Todos somos de Linares
Hace algunos años, tomé un café con un señor en San Miguel de Reinante, una pequeña parroquia de la Mariña Lucense. Estaba solo. Él también y, después de entablar una conversación circunstancial —a cuanto del clima de los últimos días, mayoritariamente lluvioso—, me invitó a su mesa. Sin más preámbulo, me dijo que Barcelona era una de las ciudades más españolas del mundo, ese término usó: el mundo. “Aquí ya ves, todos somos gallegos, menos tú”. Me contó que había vivido 17 años largos en distintas poblaciones de Cataluña y Aragón —Tarragona, Calatayud, Barbastro, Fraga, La Seu d’Urgell, Figueres, Blanes, Girona, Olot—, pero sobre todo en Barcelona, y que allí nunca había dejado de ser el gallego. “Ojo, que aquí tampoco. Aquí ni siquiera he conseguido ser el catalán. Aquí todos somos gallegos, menos tú”, insistió. Intenté darle la vuelta a su argumento, escabullirme de ese bucle y explicarle que tal vez, desde ese punto de vista, San Miguel de Reinante era la ciudad más gallega del mundo. “No te enteras —me respondió con buen tono, sin altanería de ninguna clase, con guasa—, Galicia acaba en el Bierzo y a partir de ahí todo es Barcelona, Madrid, Nueva York, Manchester, Nueva Orleans o Pekín: el mundo”.
Llevaba razón: no me enteraba; me estaba cerrando en banda, aferrándome al significado estricto de sus palabras y, de esa manera tan torpe, reduciendo al milímetro la maravillosa amplitud de miras. En Jaén también pasa: aquí todos somos jiennenses, menos tú; y todos somos segureños, menos tú; y todos somos ubetenses, menos tú; y baezanos, menos tú, y marteños, menos tú; e iliturgitanos, menos tú; y bañuscos, menos tú. Tal vez, por sus extensas historias mineras y metalúrgicas y la inmigración que éstas conllevaron, de esa telaraña solo se escape Linares. Que no solo se parece a Madrid en el cielo y en su temperatura, que también comparte con la capital el espumoso abrigo con el que recibe a los forasteros que deciden arribar en ellas.

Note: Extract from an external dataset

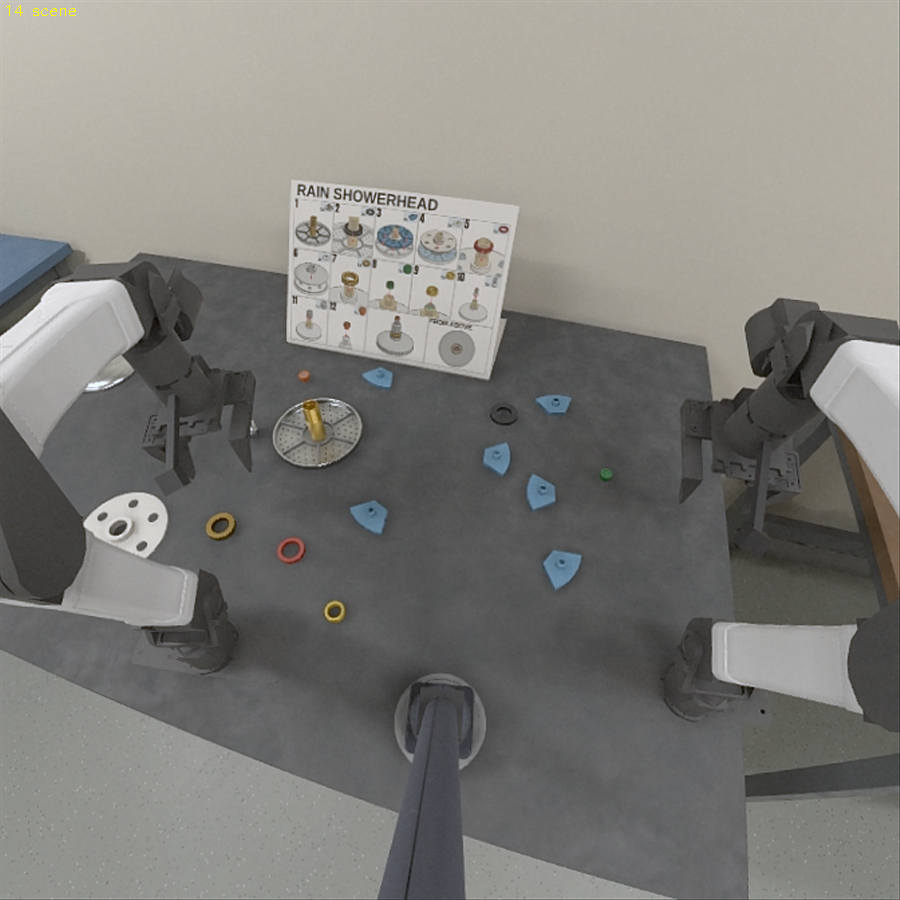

Si no me falla la memoria, los padres de mi amigo Pedro Gascón llegaron a Linares desde Santisteban del Puerto; el de mi amigo Mariano Chinchillas, del Hornillo, una pequeña aldea situada junto a Arenas de Sampedro, Ávila; los de mi compañero y amigo Javier Esturillo, de Dúrcal, Granada; los de mi amiga Jose Cabezas, de Baeza; los de mi añorado vecino David Casado Florenzano —y los de sus hermanos Rafa, Maricruz, Ñoño y Raúl— de Córdoba y La Mancha; y los míos, de Baeza y Úbeda. Y no he tenido que emplearme en rebuscar —como en la aceituna—, prometido; me limito a señalar a los que primero se me han venido a la cabeza, a aquellos con los que jugaba a ser mayor corriendo por la era del barrio o por el patio del colegio, con los que bebía a morro encaramado al respaldar de los bancos de la Plaza de Colón y a la protagonista del primer beso que recuerdo. Desde su mundo, desde sus distintos mundos, en Linares nos parieron, nos criaron y, sobre todo, nos hicieron de Linares, del Linares que a ellos, en su dorada juventud, les permitió enderezar el camino.
Ahora vivo en un pueblo en el que, quien más, quien menos, me tiene cierta estima; algunos —demasiados para lo que merezco—, incluso mucha y la demuestran a diario y de la mejor forma: ejemplarizando aquello de que “Obras son amores y no buenas razones”. Pero sin que se me olvide que provengo de otro sitio y que cuando hayan transcurrido lustros, infinidad de decenios, todos los que tenga a bien el Señor prestarme, seguiré siendo eso, de otro sitio o “Especie invasora”
—como nos autodenominamos mi amigo Benito de la Torre y yo en broma—. Y a mí, que no me importa, porque puedo llegar a comprenderlo y porque, a su vez, conforma un hecho que, sobre todo, no me permite olvidarme que soy de Linares, no deja de llamarme la atención que nos afanemos en pleitear si los ochíos tienen su origen en Úbeda, en Baeza o en Sabiote, en lugar de sumar lo mejor de cada receta y compartir y celebrar su omnipresencia con un buen chato de vino.